Acclaimed Colorado restaurants unite under new group banner

Half Eaten Cookie Hospitality plans growth, starting with dessert shop

A handful of Colorado’s best-known restaurants by regional restaurateur Bryan Dayton are now part of a new parent company dubbed Half Eaten Cookie Hospitality.

The Boulder, Colo.-based company formed this week and includes acclaimed brands Oak at Fourteenth, Acorn, Brider, and Corrida. In the spring, a new dessert concept called Melted will join the portfolio when it opens at The Source. The culinary food hub, located in Denver’s revitalized River North Art District, or RiNo, neighborhood, is also home to Acorn restaurant.

Dayton, founding partner of all four concepts, said corralling all the brands under one entity was the natural next step as he intends to grow the company.

Justin Lee Photography

Grilled razor clams at Acorn

“Being that the structure of each concept is different, I wanted to bind them together with continuity of an umbrella company,” he said.

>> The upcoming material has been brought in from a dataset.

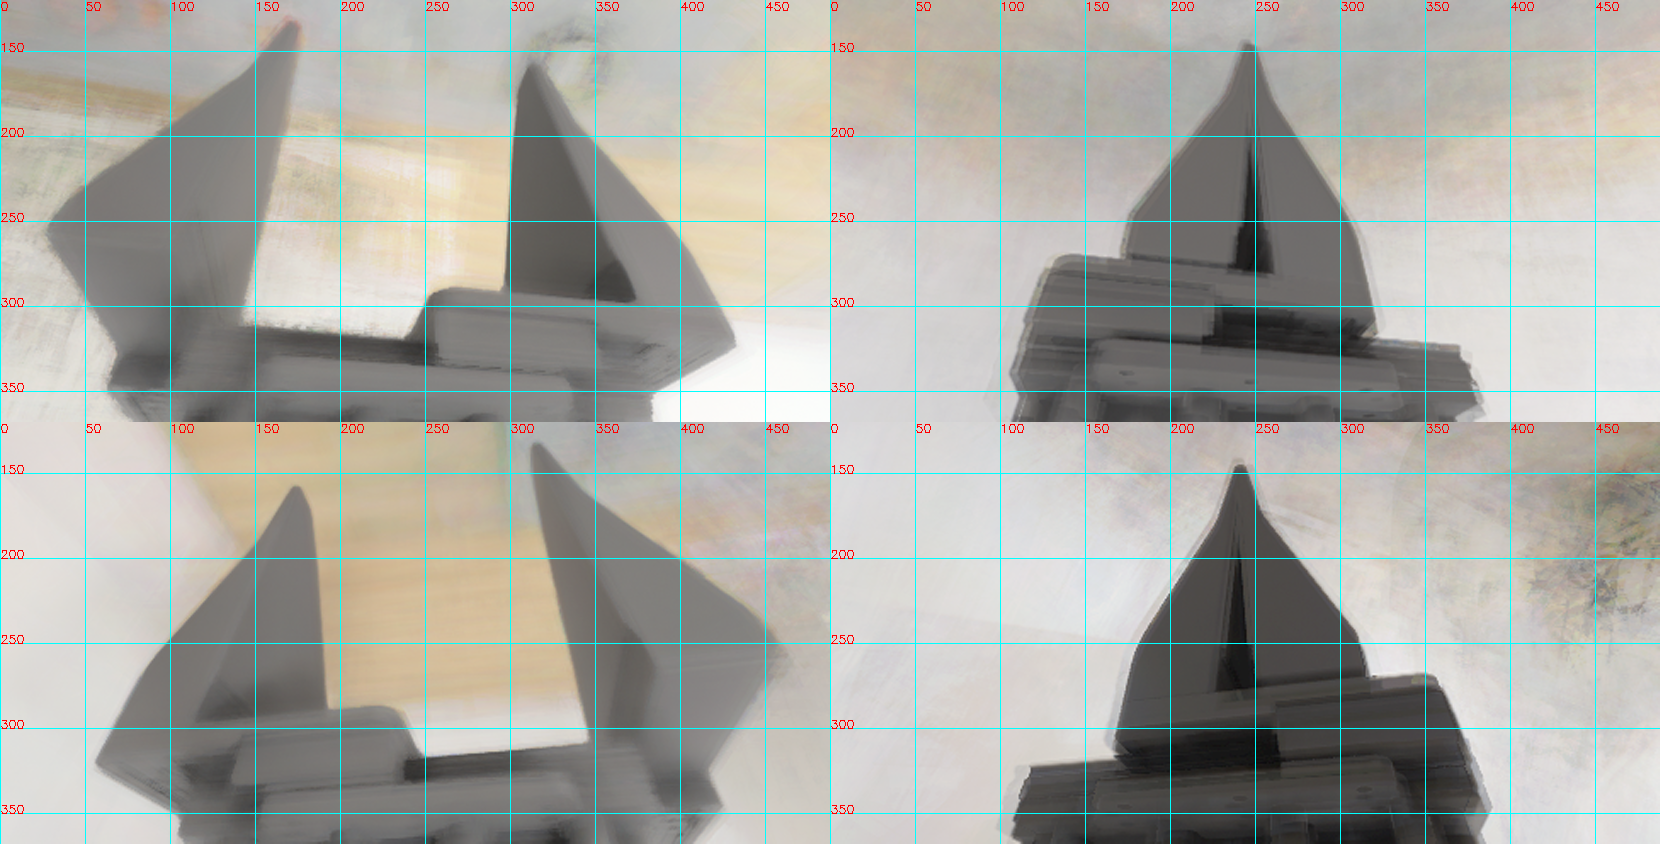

Dayton opened Oak at Fourteenth in Boulder 10 years ago with no intention, at first, of opening other restaurant.

“I’m excited for this next chapter and to grow more concepts within the group,” said Dayton, majority owner of the four restaurants.

Steve Redzikowski

Ahi tuna salad at Oak at Fourteenth

The fifth concept, Melted, will feature a menu of house-made cookies and soft-serve ice cream for dine-in or takeout.

Acorn, popular for its seasonally driven wood-fired menu, is also preparing to expand at The Source where it has been located since 2013. It was one of the first culinary concepts to take a risk moving into the once-neglected neighborhood, which has since been hipster-ized by local developers.


Glazed donuts at Acorn

Over the next few months, Acorn will expand its footprint and undergo a minor décor makeover.

The new space will house a temperature-controlled wine room and a meat locker for dry-aged meats. The restaurant will also make some interior tweaks, including adding new tables, chairs and a larger open kitchen and bar area.